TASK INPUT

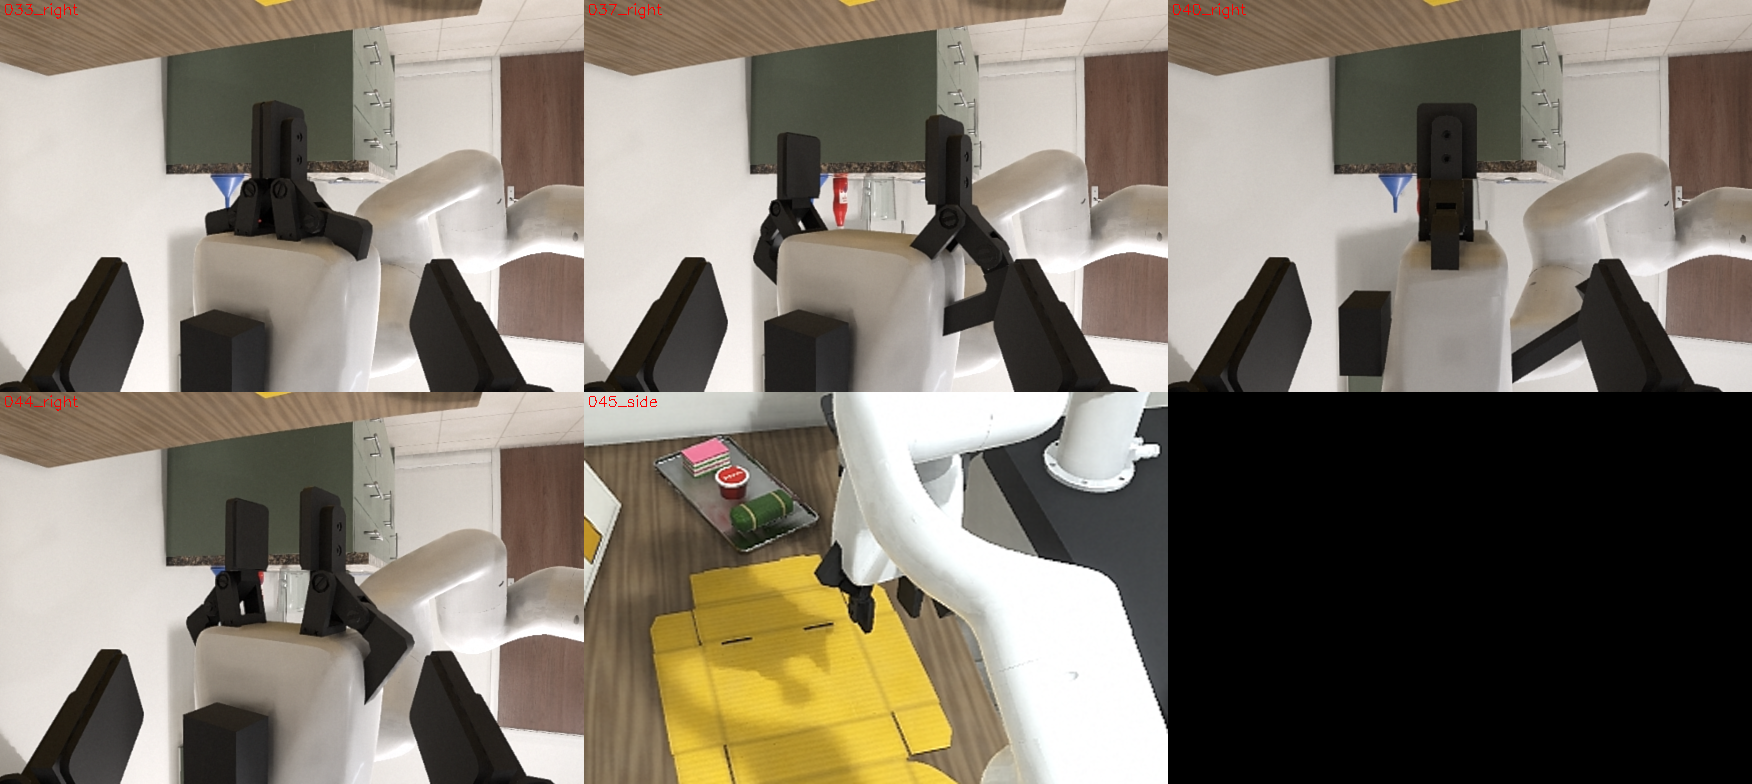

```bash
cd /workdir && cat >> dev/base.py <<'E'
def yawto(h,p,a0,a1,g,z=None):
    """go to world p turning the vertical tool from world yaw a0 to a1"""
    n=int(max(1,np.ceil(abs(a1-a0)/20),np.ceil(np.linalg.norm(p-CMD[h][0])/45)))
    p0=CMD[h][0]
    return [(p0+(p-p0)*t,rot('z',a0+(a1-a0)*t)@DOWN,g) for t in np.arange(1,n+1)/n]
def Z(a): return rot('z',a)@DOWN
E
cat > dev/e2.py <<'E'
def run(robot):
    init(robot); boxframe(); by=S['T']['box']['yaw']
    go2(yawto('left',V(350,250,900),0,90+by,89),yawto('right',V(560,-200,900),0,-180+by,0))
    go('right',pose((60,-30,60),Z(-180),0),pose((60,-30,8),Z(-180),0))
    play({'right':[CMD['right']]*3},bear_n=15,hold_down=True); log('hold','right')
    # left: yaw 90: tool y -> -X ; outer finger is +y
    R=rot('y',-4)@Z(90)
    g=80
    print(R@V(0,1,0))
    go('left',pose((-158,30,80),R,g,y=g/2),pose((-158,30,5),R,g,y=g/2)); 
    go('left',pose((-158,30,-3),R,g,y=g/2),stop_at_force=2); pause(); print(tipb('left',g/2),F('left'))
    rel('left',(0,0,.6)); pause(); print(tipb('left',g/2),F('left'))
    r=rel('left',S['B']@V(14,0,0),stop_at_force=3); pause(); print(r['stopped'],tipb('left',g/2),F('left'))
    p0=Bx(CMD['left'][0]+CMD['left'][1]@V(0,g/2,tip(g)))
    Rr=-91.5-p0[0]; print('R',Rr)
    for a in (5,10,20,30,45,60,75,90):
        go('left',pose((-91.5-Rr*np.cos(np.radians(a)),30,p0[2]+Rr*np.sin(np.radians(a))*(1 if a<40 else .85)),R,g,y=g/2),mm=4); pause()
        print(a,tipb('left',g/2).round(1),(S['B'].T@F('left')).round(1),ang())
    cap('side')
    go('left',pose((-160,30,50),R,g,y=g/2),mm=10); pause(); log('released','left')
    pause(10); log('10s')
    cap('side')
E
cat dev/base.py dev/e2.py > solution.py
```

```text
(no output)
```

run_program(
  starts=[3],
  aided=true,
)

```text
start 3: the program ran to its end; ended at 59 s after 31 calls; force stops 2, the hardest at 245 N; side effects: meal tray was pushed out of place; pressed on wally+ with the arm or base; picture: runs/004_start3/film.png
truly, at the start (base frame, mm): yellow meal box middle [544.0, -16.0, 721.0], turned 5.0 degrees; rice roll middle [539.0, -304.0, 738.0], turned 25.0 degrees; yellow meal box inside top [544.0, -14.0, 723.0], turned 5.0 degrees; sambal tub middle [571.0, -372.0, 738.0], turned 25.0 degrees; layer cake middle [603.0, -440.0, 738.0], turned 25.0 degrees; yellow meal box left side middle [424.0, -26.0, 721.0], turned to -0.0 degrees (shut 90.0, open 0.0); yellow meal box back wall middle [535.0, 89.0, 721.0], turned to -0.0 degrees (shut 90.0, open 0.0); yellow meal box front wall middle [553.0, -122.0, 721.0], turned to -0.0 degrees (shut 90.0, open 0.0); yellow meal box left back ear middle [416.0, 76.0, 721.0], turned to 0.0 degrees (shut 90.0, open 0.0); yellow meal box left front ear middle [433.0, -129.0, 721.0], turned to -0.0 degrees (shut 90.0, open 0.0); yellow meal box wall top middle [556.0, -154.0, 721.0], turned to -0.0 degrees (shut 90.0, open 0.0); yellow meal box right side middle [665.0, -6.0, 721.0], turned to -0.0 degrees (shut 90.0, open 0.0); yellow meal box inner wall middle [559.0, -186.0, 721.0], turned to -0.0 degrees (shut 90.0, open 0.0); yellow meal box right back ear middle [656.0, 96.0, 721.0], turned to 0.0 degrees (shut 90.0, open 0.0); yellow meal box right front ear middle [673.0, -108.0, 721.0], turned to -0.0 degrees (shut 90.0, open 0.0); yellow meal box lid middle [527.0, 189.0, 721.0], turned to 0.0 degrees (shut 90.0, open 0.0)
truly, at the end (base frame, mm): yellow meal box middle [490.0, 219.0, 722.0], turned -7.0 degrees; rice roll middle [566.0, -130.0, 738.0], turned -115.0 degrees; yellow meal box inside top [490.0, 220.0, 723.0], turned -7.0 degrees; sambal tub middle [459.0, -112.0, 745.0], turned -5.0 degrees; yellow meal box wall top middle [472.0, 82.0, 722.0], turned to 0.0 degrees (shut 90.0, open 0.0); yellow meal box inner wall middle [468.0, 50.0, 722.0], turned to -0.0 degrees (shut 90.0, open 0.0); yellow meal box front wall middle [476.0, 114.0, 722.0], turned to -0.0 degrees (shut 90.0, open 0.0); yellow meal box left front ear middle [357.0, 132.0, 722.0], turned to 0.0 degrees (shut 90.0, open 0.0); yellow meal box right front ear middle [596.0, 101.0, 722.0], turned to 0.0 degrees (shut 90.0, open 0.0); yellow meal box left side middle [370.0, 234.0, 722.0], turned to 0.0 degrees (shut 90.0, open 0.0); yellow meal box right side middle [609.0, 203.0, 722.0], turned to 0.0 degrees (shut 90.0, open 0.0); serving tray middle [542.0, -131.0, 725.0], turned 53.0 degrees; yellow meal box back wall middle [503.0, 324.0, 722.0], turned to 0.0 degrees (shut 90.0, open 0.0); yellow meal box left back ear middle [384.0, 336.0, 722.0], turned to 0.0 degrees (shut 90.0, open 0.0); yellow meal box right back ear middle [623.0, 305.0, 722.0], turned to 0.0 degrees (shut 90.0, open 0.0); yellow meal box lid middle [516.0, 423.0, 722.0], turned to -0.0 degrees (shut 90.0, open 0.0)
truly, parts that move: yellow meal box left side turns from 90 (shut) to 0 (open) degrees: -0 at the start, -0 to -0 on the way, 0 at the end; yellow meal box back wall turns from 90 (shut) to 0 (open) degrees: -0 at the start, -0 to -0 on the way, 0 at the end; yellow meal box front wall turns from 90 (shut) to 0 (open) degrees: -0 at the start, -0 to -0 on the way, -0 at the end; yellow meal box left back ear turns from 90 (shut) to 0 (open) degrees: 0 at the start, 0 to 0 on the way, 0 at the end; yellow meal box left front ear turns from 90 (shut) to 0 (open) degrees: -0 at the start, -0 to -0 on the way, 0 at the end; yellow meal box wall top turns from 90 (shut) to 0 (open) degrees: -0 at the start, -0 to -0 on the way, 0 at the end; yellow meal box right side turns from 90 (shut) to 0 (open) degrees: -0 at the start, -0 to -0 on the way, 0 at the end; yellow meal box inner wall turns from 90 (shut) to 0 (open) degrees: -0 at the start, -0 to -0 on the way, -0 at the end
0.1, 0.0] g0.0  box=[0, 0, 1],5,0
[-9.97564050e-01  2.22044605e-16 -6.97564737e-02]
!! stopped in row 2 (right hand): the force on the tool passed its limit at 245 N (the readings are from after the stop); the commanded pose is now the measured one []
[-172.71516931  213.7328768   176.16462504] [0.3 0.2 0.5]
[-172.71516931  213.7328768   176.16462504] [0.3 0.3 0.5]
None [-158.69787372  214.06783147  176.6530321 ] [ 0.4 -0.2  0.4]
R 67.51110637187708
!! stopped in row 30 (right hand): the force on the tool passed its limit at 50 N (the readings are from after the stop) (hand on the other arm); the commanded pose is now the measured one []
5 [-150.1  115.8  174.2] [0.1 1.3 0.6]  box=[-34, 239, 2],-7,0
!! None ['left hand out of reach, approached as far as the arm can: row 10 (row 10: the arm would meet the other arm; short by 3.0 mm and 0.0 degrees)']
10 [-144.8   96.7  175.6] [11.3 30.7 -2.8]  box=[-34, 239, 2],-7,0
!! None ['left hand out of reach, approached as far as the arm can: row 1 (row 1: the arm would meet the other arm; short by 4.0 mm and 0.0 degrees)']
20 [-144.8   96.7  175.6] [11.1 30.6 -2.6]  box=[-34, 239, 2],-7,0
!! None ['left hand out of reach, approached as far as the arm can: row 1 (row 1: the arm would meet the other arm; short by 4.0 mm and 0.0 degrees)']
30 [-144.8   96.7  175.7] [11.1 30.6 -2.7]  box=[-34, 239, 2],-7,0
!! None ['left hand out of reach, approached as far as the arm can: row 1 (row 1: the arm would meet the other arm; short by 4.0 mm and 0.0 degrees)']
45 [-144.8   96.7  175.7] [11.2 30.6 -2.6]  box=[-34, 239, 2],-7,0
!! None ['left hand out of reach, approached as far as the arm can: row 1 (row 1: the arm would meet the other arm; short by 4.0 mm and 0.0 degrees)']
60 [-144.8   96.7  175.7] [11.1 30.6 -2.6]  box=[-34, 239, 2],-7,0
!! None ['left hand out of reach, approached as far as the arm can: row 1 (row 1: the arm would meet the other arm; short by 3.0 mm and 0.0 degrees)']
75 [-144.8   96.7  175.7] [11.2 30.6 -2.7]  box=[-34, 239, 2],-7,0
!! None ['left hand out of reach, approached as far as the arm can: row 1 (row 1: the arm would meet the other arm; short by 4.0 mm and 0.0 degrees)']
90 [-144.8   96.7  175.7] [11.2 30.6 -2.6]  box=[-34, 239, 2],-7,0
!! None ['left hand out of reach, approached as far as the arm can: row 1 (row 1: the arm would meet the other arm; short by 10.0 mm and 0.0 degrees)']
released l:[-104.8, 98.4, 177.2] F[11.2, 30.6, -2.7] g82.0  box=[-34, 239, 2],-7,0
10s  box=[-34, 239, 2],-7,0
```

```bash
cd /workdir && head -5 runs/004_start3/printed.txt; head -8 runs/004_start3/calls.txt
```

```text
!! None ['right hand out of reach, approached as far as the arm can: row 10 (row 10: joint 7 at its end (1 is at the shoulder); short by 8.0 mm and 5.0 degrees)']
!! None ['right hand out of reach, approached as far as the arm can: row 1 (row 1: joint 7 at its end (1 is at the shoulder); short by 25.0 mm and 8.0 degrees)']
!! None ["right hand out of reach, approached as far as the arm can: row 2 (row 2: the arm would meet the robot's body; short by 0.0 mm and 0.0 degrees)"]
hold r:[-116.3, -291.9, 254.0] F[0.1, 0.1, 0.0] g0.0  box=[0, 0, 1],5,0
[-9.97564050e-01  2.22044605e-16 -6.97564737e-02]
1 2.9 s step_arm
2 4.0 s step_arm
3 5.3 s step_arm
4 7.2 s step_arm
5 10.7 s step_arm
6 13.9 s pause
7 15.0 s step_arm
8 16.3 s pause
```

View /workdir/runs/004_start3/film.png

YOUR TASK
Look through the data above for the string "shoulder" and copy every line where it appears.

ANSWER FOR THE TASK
!! None ['right hand out of reach, approached as far as the arm can: row 10 (row 10: joint 7 at its end (1 is at the shoulder); short by 8.0 mm and 5.0 degrees)']
!! None ['right hand out of reach, approached as far as the arm can: row 1 (row 1: joint 7 at its end (1 is at the shoulder); short by 25.0 mm and 8.0 degrees)']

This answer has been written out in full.